About 17.42 thousand, 36.29 thousand, 13.53 thousand and 61.91 thousand people die of COPD, IHD, lung cancer, and stroke respectively due to long-term exposure to PM_2.5 in the BTH region annually. The annual mortality due to short-term exposure to PM_2.5 is about 18.72 thousand. The PM_2.5-related health effects are most severe in Beijing, Tianjin, and cities of Southern Hebei.

Among all pollutants, premature mortality due to both long-term and short-term exposures to PM_2.5 is most sensitive to emissions of primary inorganic PM_2.5. The sensitivity of long-term mortality to primary inorganic PM_2.5 increases significantly with reduction ratio, as a result of the curvilinear IER function. For precursors, the PM_2.5-related mortality is primarily sensitive to emissions of NH₃, NMVOC+IVOC, and POA, and their relative importance differs according to reduction ratio and region. The sensitivities of mortality to NH₃ and NO_x increase significantly with the increase of reduction ratio, while the sensitivities to POA, NMVOC+IVOC and SO₂ roughly remain constant at various reduction ratios. For long-term exposure, when all pollutants are controlled together, the sensitivity of mortality significantly increases with reduction ratio, and it’s much larger than the sum of the sensitivities to emissions of individual pollutants. For short-term exposure, however, the sensitivity of mortality to joint control of all pollutants is similar to the sum of sensitivities to individual pollutants.

The sensitivities of mortality to emission controls differ with seasons. In winter, emissions of primary inorganic PM_2.5, especially those from residential and commercial sources, contribute more to mortality than in other seasons. In contrast, the sensitivities of mortality to gaseous precursors are generally larger in summer than in winter.

Over 60% of the contributions from emissions of primary inorganic PM_2.5, POA, and SO₂ to long-term mortality in Beijing are attributed to local emissions. For NH₃ and NMVOC+IVOC, local emissions account for a smaller fraction, i.e., 50% and one third, respectively. When emissions from local and nonlocal emissions are controlled simultaneously, the overall sensitivity of mortality exceeds the arithmetic sum of the sensitivities to emissions from each single region, and the differences are more pronounced for larger reduction ratio and/or for joint control of multiple pollutants.

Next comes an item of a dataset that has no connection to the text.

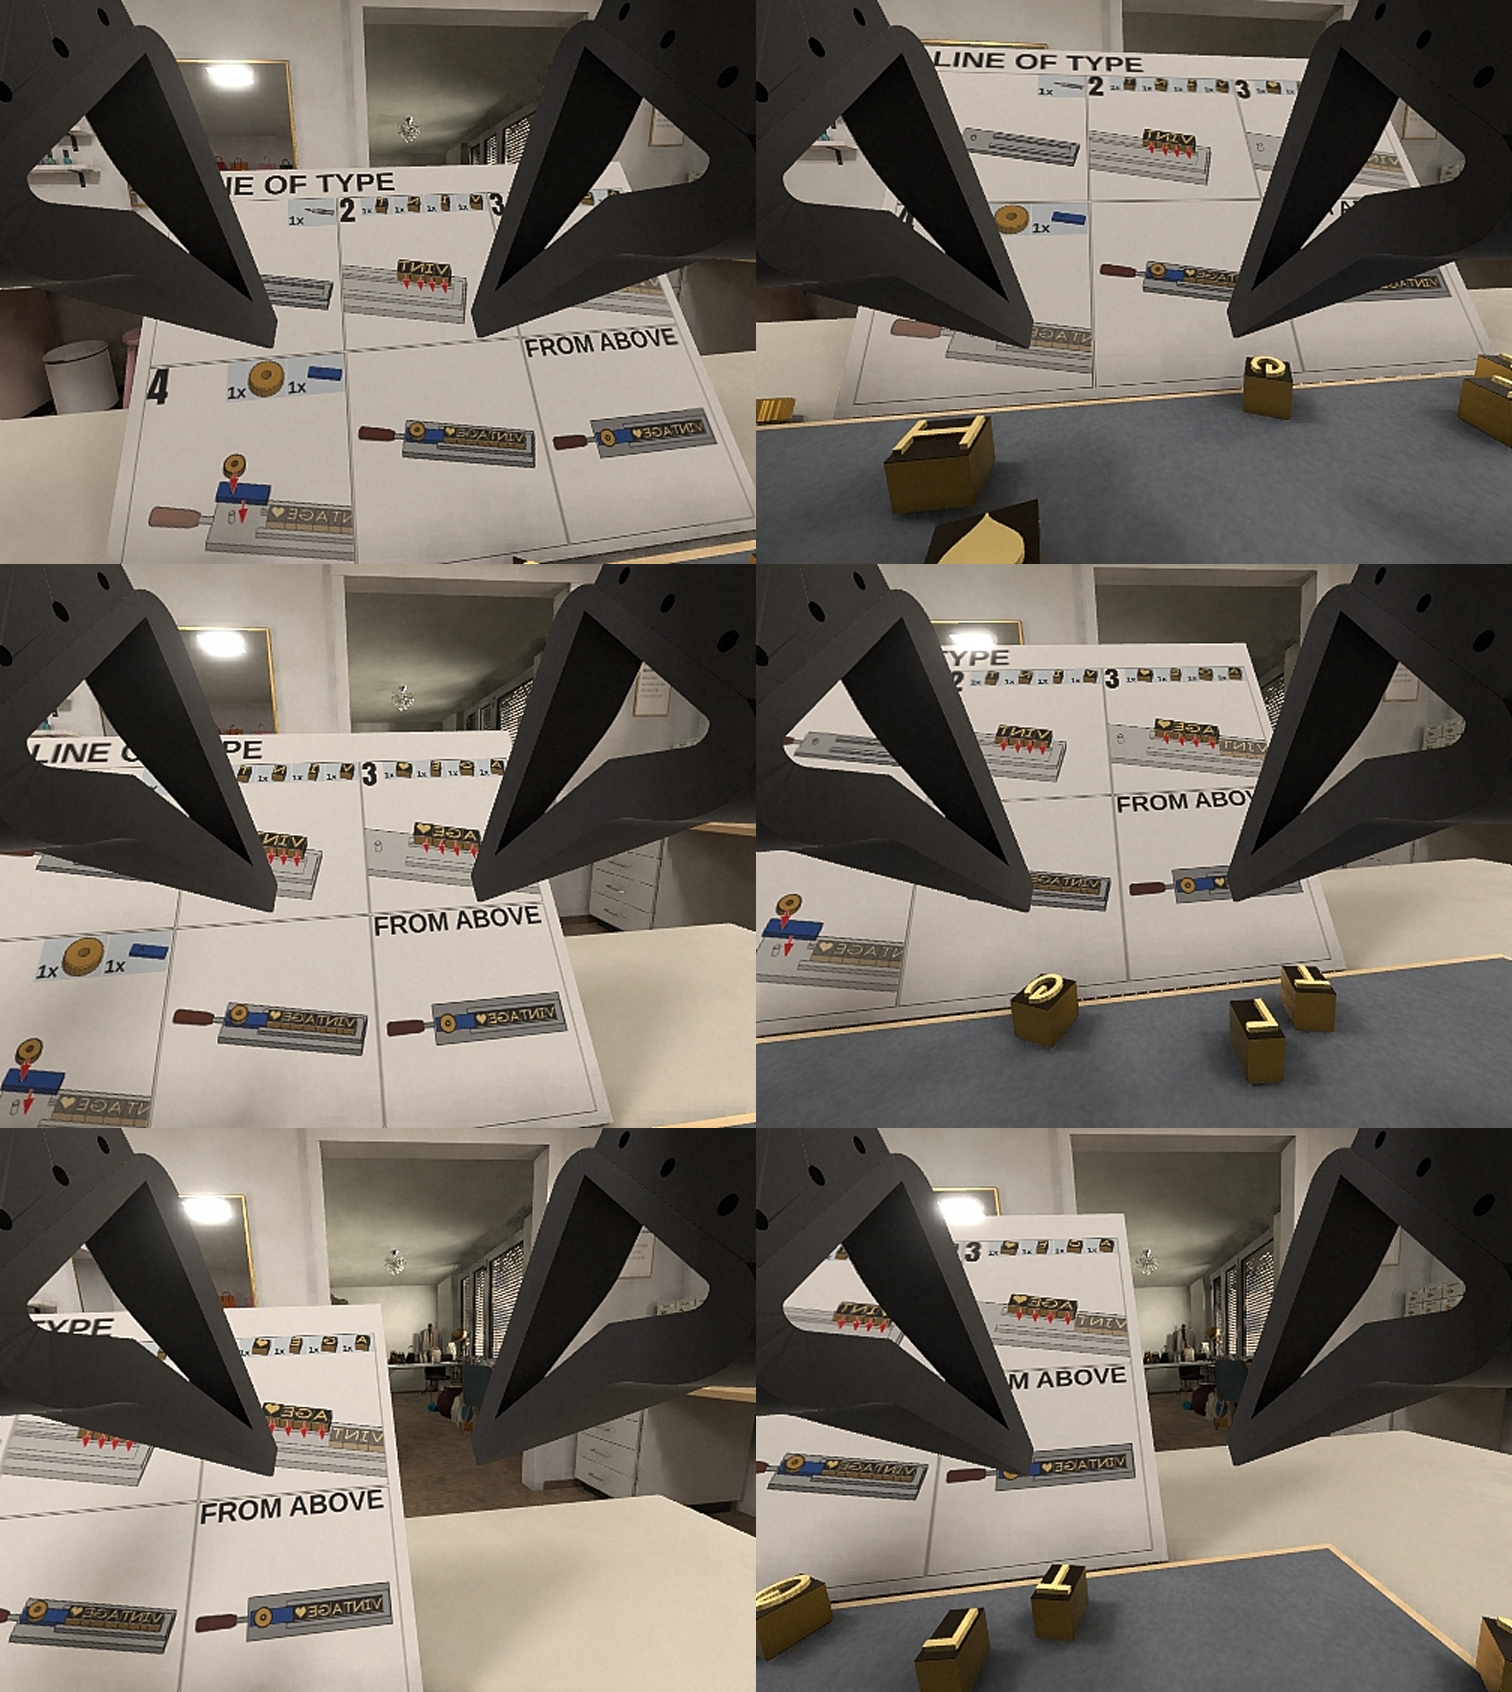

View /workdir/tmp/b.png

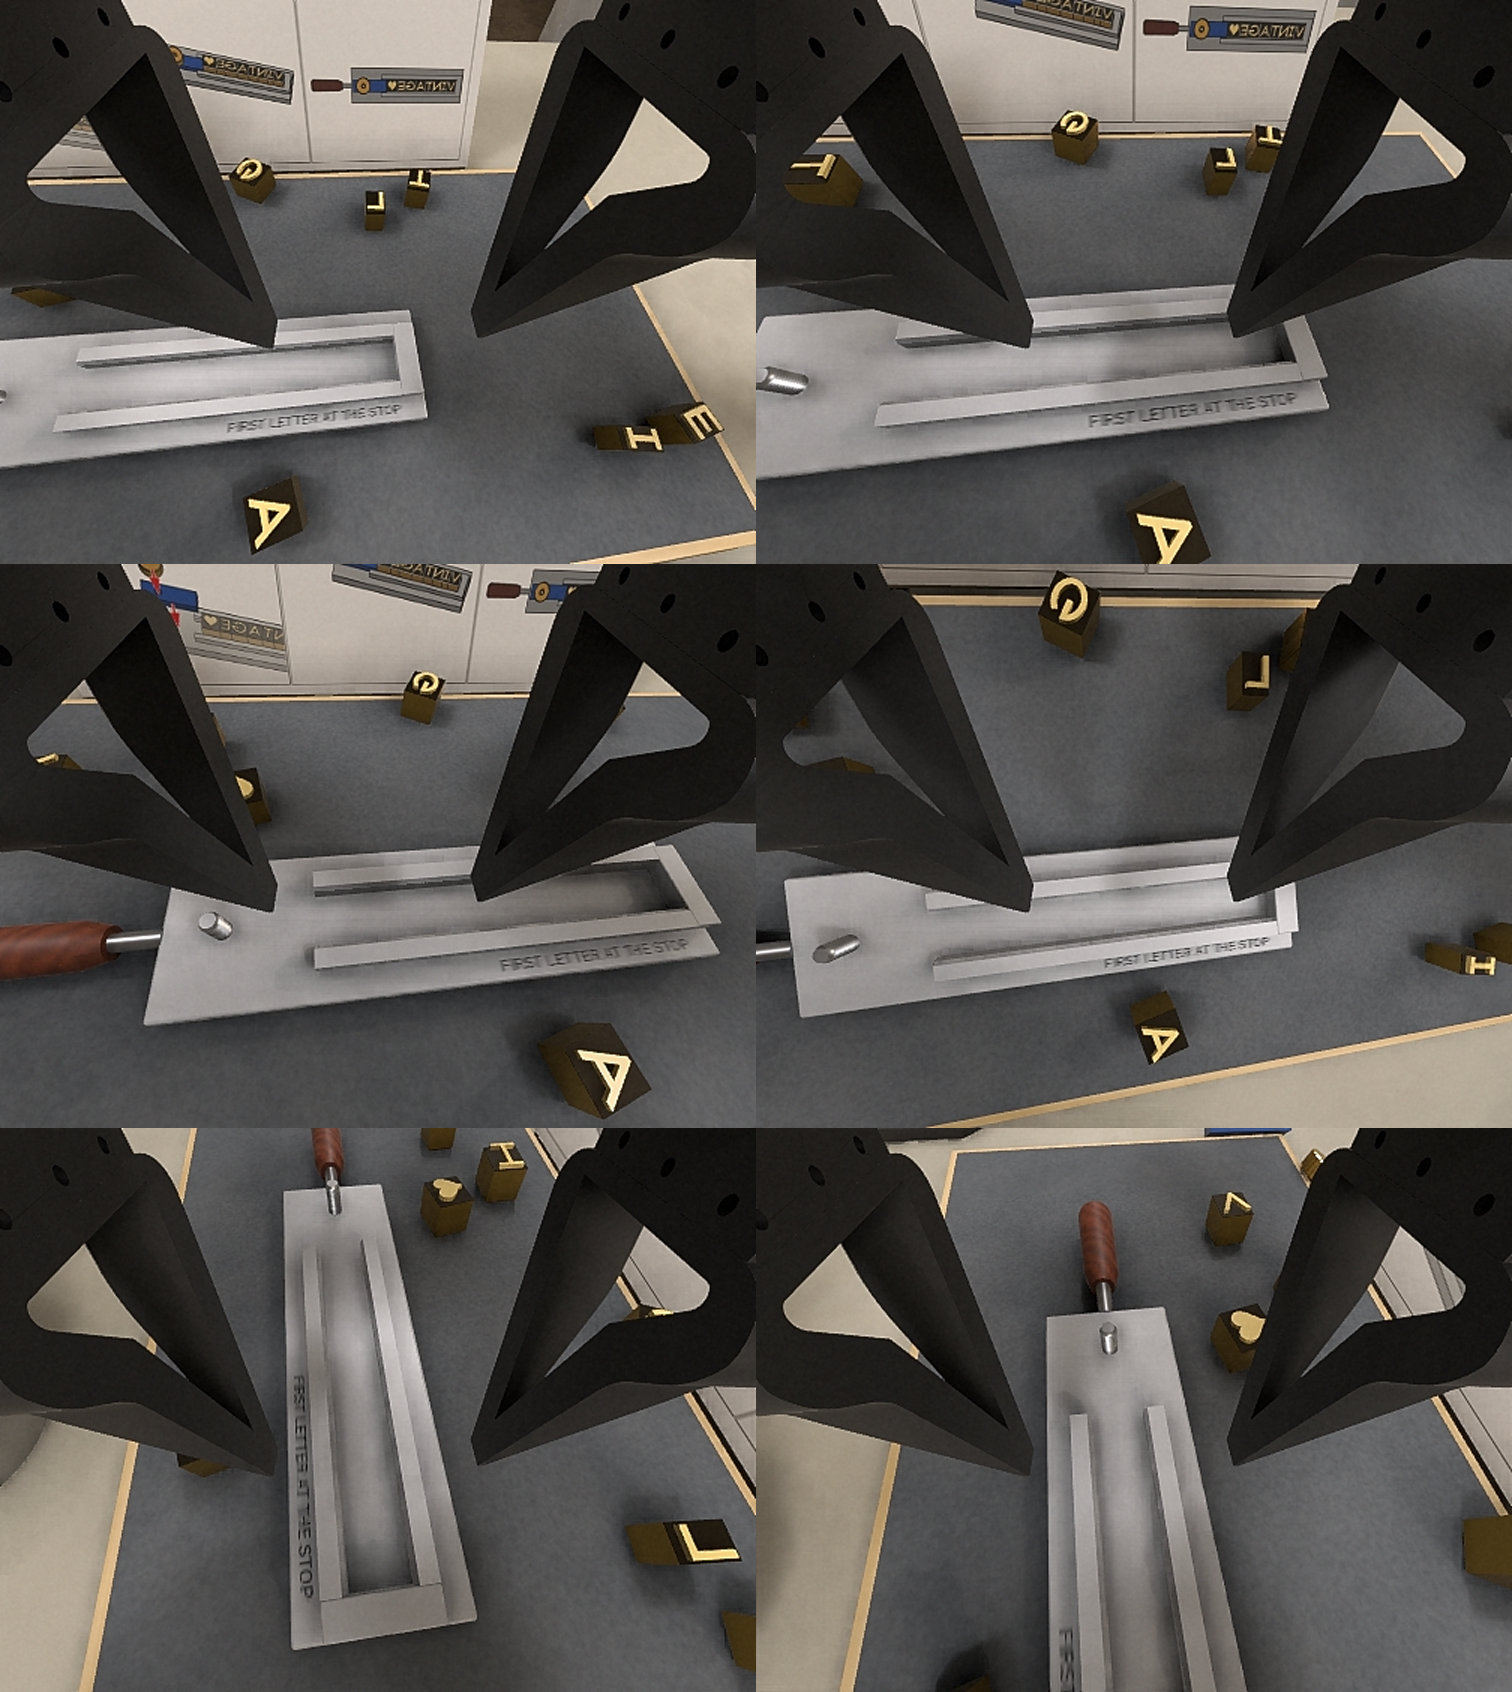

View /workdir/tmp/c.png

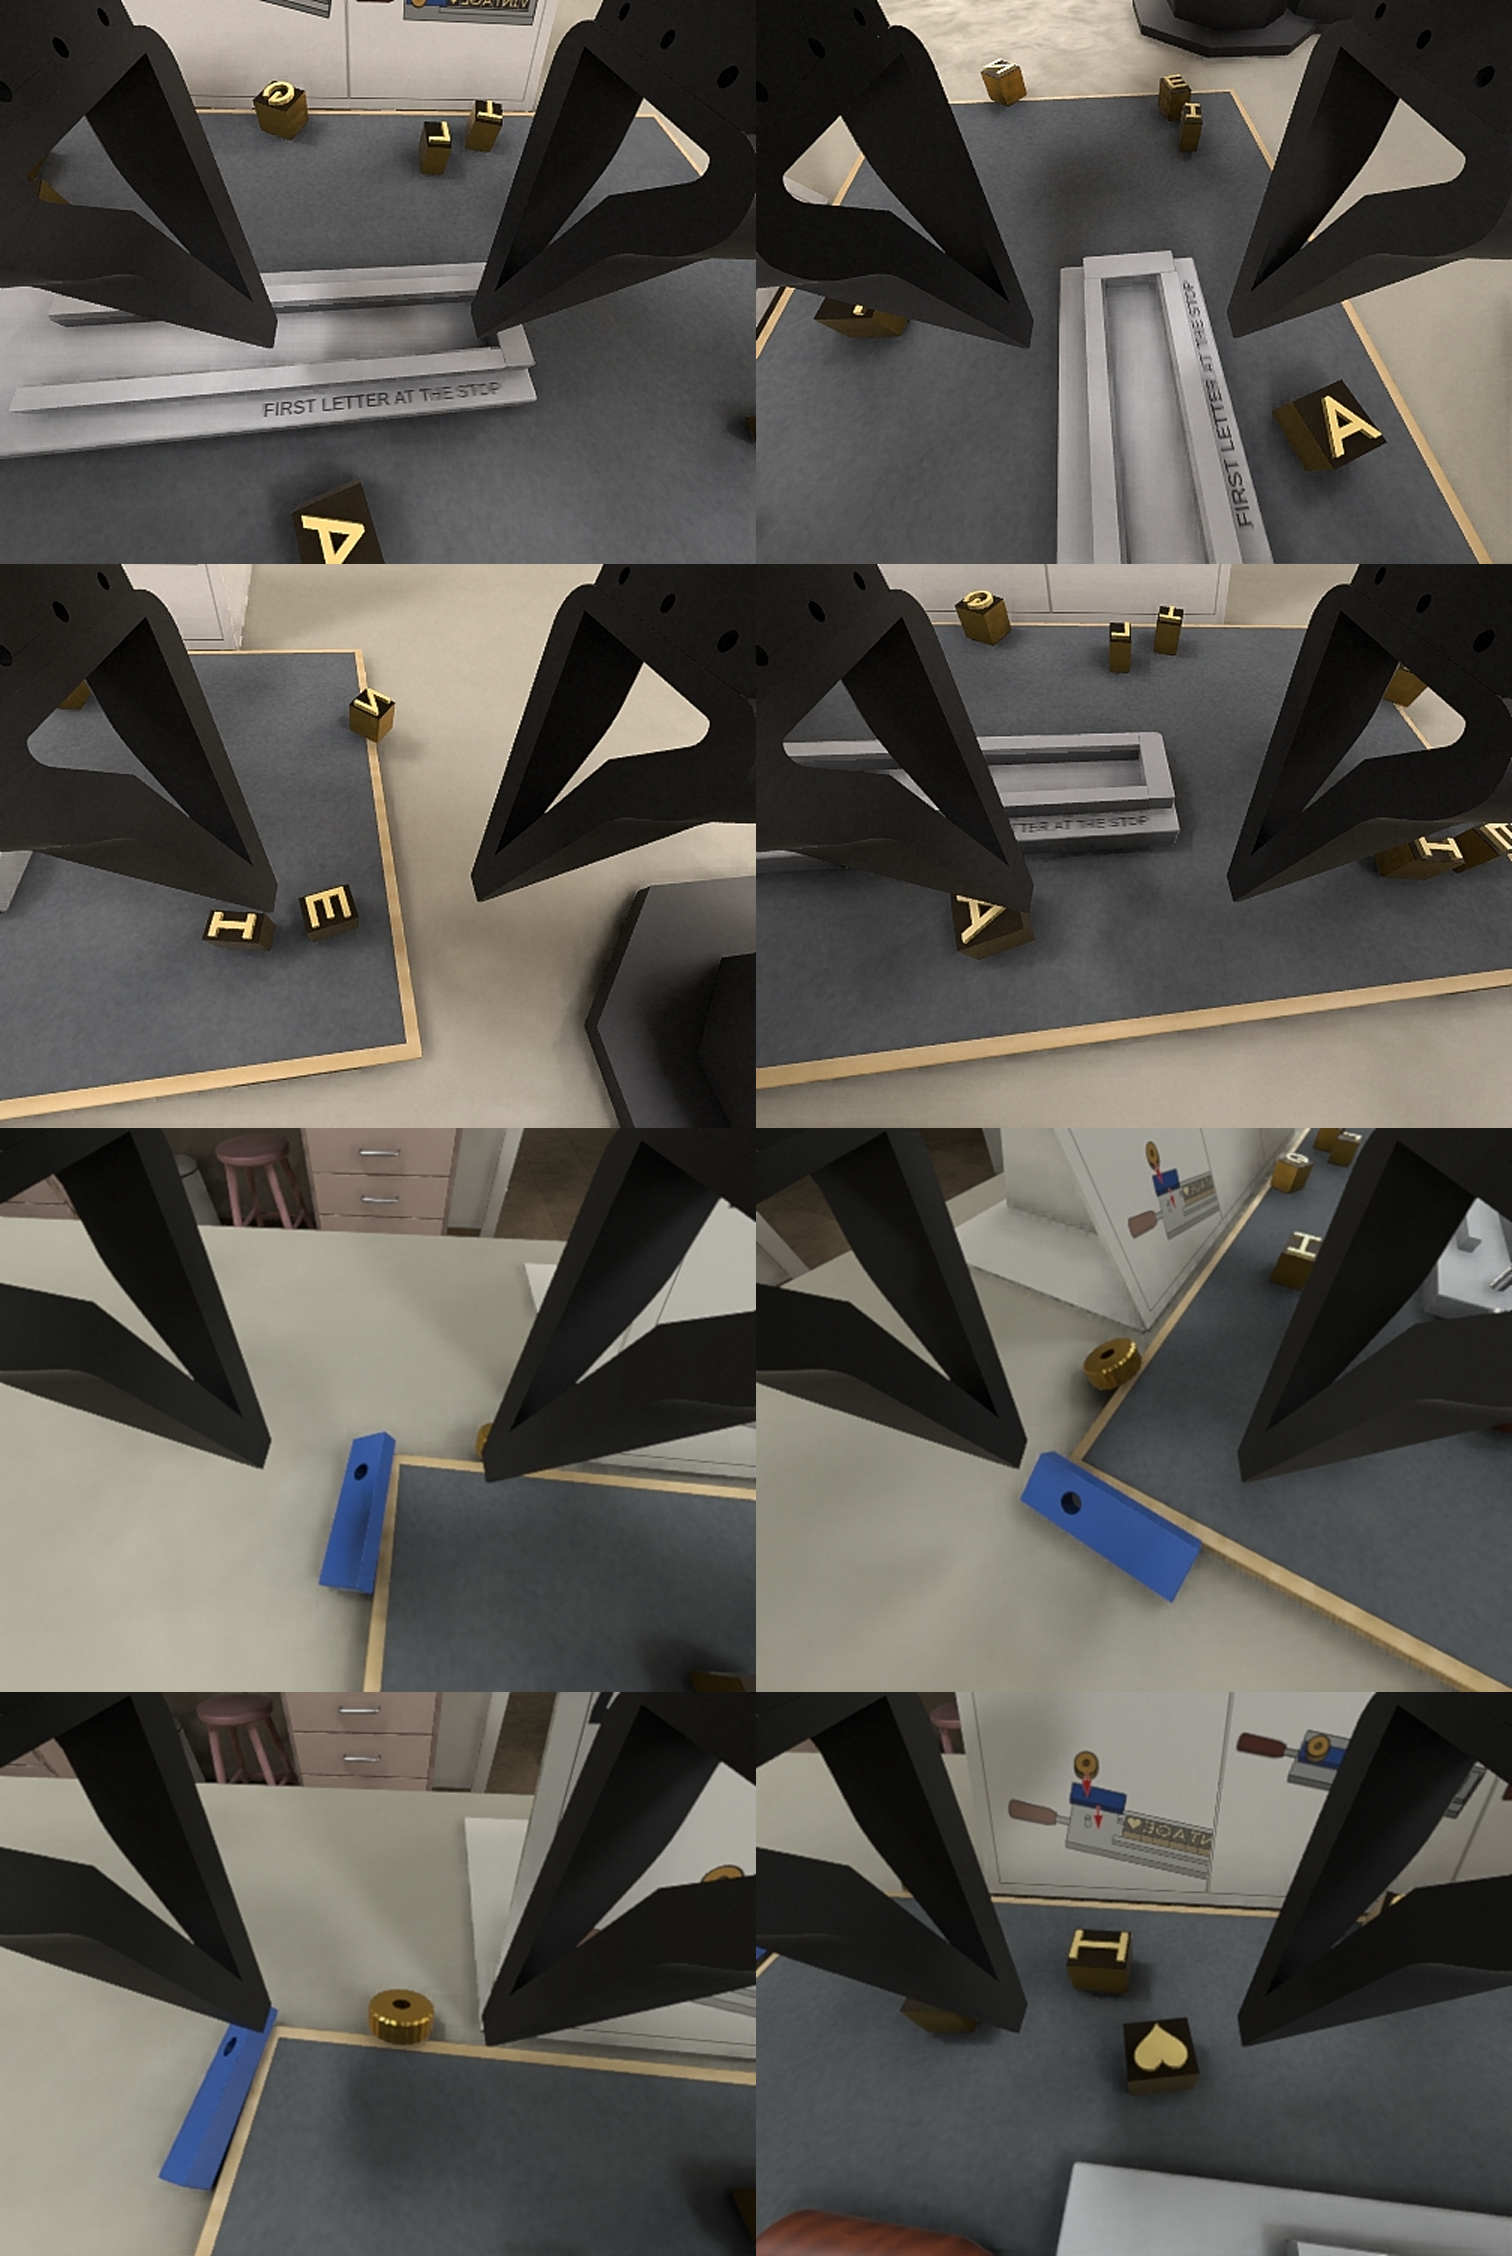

The findings from this study are important for the development and optimization of health-oriented air pollution control policies in BTH and its surrounding areas. First, a sharp reduction in emissions of primary PM_2.5 is suggested considering that PM_2.5-related mortality is most sensitive to it among all pollutants and that the sensitivity increases with reduction ratio. A particular focus shall be placed on primary PM_2.5 emissions from residential and commercial sectors in winter, which have been largely neglected in China’s control policies until recently. Second, stringent control policies should be implemented for NO_x and NH₃ emissions in the BTH region in view of their increasing sensitivities with reduction ratio. For NO_x, joint controls over a larger region beyond BTH are necessary in order to avoid possible side effects. Finally, multi-pollutant, multi-sector and regional collaboration control strategies are recommended wherever possible, because the sensitivity of long-term mortality to the joint emission controls are substantially larger than the sum of sensitivities to controls of individual pollutants or regions.